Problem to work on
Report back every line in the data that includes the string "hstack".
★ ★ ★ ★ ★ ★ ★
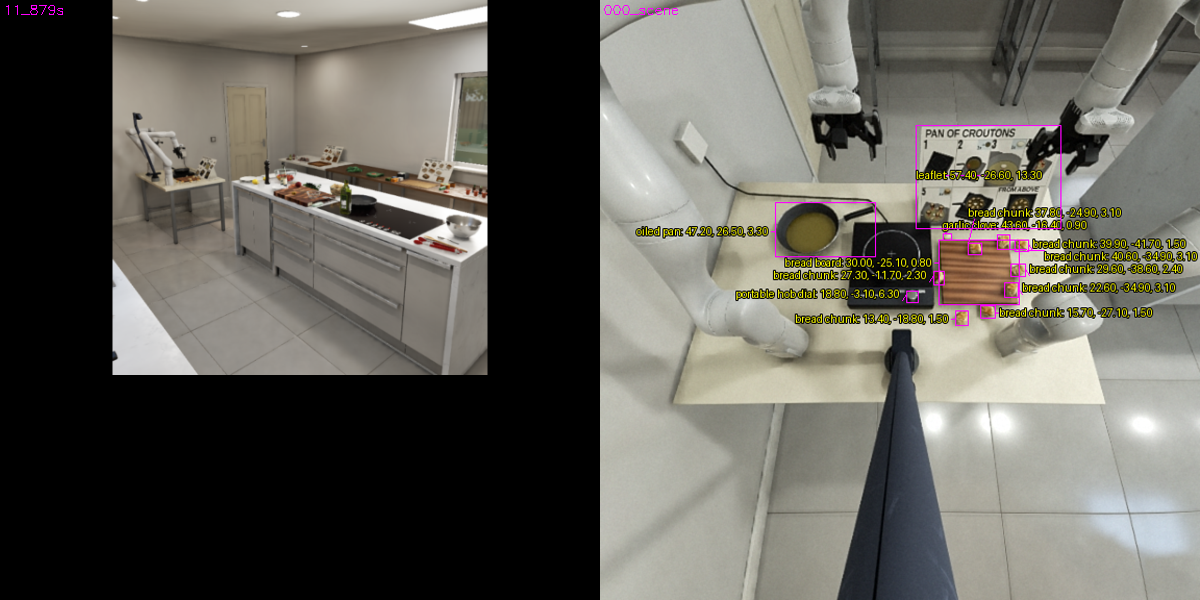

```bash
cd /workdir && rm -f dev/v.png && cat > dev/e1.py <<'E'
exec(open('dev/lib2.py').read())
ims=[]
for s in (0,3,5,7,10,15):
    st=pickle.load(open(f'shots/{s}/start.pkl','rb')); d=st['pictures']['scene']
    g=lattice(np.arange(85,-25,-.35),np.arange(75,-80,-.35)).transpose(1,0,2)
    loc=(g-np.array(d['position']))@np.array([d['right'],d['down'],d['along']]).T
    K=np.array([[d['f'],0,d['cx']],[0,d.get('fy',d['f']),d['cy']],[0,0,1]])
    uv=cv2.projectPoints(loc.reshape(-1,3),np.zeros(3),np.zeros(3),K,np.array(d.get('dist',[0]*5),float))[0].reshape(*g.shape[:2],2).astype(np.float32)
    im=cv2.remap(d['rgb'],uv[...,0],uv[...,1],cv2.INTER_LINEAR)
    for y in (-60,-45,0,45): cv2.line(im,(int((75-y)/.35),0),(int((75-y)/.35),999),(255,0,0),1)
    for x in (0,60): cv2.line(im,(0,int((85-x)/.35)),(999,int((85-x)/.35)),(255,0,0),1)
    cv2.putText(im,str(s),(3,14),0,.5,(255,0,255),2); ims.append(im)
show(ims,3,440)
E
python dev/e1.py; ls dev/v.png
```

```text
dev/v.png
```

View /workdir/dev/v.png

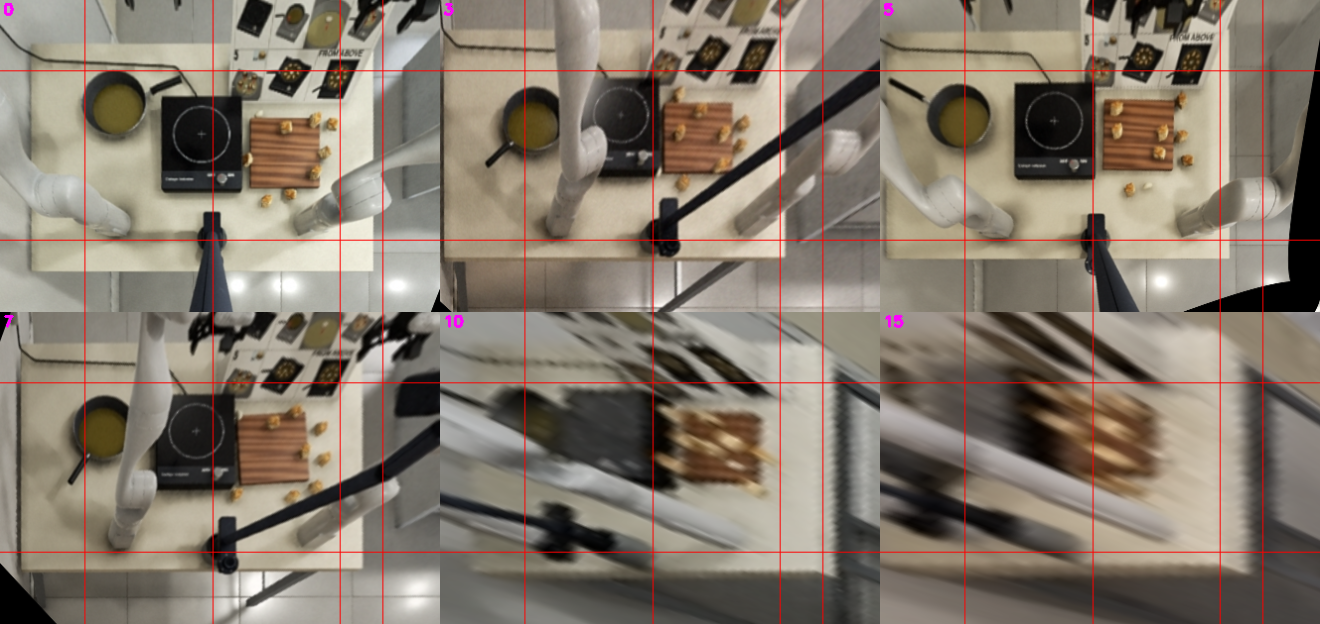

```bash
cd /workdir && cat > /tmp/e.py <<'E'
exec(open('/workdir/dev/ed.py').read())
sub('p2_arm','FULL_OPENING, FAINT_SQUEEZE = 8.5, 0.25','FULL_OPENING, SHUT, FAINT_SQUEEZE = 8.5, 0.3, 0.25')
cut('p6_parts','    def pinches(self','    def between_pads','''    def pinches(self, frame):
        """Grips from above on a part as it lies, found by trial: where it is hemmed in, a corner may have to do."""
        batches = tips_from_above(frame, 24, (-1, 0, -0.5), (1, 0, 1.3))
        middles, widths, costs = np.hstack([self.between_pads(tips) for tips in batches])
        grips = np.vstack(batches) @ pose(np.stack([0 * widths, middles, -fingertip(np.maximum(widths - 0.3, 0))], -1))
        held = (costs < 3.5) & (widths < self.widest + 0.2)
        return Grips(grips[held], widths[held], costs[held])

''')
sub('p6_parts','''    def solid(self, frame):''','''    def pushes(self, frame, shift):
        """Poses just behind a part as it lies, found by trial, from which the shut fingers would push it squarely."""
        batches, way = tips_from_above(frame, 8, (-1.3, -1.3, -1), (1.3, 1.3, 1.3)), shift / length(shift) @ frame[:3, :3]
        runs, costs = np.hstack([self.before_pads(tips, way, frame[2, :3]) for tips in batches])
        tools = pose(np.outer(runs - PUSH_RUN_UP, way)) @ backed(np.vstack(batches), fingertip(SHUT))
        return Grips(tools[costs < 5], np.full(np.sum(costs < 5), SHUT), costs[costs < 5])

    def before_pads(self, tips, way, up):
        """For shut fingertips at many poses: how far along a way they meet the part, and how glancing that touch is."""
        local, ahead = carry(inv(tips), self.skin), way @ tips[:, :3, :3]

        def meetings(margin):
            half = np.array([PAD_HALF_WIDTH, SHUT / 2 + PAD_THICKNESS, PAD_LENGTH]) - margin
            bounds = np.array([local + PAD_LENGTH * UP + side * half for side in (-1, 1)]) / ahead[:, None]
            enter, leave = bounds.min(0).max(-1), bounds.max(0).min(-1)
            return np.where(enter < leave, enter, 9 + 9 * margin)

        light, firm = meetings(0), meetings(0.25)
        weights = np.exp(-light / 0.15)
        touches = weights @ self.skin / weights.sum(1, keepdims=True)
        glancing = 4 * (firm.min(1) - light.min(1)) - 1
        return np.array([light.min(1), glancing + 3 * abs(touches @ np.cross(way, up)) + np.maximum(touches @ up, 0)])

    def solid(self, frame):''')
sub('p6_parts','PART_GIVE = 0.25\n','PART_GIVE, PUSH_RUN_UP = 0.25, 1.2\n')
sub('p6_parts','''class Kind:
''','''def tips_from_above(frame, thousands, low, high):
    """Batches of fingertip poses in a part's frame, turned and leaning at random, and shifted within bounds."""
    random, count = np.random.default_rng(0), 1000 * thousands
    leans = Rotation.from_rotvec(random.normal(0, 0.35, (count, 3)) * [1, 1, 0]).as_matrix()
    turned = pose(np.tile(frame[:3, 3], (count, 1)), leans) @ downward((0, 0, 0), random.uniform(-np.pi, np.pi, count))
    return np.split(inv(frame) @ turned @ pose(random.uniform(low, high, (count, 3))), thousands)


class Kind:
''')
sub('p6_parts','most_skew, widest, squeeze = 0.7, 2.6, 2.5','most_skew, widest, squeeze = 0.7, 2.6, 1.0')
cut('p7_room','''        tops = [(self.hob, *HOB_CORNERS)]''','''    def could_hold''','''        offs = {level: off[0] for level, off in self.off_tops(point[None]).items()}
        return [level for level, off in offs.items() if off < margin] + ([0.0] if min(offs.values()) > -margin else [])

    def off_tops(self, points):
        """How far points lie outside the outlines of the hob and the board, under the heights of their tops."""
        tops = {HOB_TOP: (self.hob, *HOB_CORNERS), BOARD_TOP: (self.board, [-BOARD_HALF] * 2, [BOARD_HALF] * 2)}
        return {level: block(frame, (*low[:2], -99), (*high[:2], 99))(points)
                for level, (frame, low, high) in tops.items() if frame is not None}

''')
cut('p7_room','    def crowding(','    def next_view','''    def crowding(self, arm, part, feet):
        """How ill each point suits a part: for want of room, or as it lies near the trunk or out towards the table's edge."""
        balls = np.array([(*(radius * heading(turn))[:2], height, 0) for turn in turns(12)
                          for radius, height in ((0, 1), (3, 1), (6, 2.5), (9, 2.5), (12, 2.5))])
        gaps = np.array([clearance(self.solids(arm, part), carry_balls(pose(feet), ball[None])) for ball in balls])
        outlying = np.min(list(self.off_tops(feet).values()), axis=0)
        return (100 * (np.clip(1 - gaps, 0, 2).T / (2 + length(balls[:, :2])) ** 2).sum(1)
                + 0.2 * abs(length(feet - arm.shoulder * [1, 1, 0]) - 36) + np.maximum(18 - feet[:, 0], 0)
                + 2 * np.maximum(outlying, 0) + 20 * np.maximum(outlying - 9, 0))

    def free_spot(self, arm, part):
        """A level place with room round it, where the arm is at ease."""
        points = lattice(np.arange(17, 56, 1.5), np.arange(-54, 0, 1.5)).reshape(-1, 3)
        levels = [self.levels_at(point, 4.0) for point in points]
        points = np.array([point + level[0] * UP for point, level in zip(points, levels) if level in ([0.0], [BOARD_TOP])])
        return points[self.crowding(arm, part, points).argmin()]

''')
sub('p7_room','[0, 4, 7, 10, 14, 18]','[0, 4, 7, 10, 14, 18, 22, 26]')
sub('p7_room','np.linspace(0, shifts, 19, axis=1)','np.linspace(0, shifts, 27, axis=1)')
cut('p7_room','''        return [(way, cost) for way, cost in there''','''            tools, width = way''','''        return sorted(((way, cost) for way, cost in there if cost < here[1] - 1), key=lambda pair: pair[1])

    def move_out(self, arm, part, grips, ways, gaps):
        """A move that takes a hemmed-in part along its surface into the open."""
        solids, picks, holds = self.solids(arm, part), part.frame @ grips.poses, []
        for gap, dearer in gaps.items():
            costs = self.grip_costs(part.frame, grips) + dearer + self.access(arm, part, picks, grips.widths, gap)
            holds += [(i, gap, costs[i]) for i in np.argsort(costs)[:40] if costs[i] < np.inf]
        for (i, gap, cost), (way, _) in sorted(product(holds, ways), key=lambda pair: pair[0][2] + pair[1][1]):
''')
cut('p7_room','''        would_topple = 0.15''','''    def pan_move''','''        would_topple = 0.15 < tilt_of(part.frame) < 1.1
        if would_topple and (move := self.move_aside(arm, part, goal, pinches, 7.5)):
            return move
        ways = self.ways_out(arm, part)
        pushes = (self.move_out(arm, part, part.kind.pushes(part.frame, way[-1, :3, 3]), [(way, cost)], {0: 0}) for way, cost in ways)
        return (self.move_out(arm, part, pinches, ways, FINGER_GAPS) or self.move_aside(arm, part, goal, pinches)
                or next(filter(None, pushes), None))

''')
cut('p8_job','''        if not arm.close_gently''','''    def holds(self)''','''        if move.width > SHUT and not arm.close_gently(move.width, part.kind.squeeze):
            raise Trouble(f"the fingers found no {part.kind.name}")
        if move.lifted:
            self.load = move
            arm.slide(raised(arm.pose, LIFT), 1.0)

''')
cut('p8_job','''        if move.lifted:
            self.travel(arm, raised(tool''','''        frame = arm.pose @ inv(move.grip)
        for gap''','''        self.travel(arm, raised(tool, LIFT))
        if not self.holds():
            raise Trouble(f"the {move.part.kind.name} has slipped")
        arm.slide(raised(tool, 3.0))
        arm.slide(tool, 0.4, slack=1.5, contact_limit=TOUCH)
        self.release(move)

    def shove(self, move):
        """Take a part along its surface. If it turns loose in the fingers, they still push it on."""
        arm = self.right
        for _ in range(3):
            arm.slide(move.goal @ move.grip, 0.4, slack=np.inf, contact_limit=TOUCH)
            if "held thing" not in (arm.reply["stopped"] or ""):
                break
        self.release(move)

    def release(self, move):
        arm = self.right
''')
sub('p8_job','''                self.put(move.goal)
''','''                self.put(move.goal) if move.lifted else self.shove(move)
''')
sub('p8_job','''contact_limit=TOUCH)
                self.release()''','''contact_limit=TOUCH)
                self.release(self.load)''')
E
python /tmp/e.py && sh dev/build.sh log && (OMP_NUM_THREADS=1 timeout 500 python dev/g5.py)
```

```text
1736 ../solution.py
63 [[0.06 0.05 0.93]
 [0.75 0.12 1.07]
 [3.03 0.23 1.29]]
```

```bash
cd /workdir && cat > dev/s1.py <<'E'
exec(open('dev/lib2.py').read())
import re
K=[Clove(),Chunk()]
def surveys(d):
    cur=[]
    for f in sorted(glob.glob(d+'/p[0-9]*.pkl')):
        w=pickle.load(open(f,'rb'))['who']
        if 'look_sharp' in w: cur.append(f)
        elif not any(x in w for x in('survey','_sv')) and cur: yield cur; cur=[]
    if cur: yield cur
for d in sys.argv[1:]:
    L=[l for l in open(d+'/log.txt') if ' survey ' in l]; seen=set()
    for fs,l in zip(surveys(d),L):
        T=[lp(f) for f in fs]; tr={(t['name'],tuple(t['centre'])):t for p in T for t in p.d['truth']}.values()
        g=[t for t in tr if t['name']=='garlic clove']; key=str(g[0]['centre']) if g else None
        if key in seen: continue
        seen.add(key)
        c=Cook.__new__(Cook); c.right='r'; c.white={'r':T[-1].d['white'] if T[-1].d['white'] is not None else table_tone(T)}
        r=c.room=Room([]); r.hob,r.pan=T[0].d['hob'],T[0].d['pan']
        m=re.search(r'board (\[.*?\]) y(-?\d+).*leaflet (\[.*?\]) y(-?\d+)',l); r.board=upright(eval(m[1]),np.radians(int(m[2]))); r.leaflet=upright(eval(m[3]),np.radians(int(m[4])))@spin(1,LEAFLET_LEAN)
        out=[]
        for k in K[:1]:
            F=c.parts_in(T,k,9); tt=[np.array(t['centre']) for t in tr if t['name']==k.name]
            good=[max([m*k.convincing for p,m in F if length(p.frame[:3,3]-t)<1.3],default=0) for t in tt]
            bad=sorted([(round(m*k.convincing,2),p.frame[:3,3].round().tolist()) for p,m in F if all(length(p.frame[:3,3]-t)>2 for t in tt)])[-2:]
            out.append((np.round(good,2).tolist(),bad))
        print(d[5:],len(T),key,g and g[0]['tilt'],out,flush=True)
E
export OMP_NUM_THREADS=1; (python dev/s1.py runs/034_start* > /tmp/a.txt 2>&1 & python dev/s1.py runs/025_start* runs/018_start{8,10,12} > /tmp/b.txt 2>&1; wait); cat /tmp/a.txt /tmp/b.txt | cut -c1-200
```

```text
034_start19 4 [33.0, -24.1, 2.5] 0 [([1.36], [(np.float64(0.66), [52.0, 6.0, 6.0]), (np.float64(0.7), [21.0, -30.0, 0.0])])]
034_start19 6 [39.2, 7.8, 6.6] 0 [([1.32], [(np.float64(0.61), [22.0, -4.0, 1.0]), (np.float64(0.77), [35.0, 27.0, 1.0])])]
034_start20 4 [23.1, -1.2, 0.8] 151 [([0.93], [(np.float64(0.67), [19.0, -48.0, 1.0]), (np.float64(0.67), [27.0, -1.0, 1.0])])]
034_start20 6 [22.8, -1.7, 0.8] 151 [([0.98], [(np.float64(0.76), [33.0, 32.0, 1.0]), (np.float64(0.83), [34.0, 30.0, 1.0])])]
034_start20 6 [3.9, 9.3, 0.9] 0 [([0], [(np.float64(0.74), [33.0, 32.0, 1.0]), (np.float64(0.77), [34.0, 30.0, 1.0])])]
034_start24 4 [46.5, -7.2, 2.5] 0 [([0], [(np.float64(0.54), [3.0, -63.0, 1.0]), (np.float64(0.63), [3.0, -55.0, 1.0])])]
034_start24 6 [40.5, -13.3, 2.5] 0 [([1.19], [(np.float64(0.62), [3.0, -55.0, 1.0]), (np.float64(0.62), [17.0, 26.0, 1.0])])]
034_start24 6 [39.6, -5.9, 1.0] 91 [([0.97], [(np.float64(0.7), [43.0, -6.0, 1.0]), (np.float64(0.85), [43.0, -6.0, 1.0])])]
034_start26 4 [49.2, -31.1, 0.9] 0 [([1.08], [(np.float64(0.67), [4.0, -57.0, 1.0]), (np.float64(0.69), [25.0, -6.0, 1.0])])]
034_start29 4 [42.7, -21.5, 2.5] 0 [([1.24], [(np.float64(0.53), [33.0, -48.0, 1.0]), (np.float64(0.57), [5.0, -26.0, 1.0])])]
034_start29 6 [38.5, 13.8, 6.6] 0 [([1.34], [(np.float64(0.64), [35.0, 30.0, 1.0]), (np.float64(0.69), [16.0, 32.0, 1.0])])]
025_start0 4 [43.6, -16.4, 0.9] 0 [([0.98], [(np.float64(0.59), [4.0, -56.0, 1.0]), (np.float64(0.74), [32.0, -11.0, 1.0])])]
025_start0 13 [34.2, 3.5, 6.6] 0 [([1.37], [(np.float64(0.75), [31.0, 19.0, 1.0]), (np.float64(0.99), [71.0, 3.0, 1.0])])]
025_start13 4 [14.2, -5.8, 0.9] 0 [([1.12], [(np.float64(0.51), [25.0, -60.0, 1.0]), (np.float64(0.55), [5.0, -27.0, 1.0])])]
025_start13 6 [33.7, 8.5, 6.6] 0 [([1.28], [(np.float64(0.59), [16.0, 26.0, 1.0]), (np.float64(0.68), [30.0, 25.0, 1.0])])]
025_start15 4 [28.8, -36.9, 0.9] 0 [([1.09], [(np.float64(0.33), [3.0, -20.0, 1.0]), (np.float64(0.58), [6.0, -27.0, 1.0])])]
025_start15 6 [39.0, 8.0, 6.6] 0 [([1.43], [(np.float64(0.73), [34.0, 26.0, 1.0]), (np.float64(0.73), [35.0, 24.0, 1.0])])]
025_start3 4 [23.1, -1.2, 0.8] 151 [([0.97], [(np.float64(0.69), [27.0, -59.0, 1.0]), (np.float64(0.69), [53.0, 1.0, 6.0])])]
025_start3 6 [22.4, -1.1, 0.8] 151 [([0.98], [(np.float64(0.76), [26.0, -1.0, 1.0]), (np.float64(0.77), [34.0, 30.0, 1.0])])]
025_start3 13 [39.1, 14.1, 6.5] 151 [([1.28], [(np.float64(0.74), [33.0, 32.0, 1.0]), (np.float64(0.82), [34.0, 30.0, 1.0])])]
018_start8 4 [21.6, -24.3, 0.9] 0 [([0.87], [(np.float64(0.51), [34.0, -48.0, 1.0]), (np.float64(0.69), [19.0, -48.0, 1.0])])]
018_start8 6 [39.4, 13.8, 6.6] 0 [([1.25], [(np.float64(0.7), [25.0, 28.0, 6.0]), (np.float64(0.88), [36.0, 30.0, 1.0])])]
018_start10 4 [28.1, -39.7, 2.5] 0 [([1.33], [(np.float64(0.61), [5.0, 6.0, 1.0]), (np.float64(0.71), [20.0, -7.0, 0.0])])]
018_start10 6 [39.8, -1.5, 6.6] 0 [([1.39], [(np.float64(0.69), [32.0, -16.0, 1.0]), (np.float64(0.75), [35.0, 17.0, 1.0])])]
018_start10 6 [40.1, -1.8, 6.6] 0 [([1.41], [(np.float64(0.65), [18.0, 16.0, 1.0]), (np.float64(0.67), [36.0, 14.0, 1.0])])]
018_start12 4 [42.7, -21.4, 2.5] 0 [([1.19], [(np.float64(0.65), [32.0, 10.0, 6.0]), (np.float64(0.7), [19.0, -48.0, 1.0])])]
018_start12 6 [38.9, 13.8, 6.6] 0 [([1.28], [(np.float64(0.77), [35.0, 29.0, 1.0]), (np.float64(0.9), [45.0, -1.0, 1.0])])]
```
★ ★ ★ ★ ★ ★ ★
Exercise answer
        middles, widths, costs = np.hstack([self.between_pads(tips) for tips in batches])
        runs, costs = np.hstack([self.before_pads(tips, way, frame[2, :3]) for tips in batches])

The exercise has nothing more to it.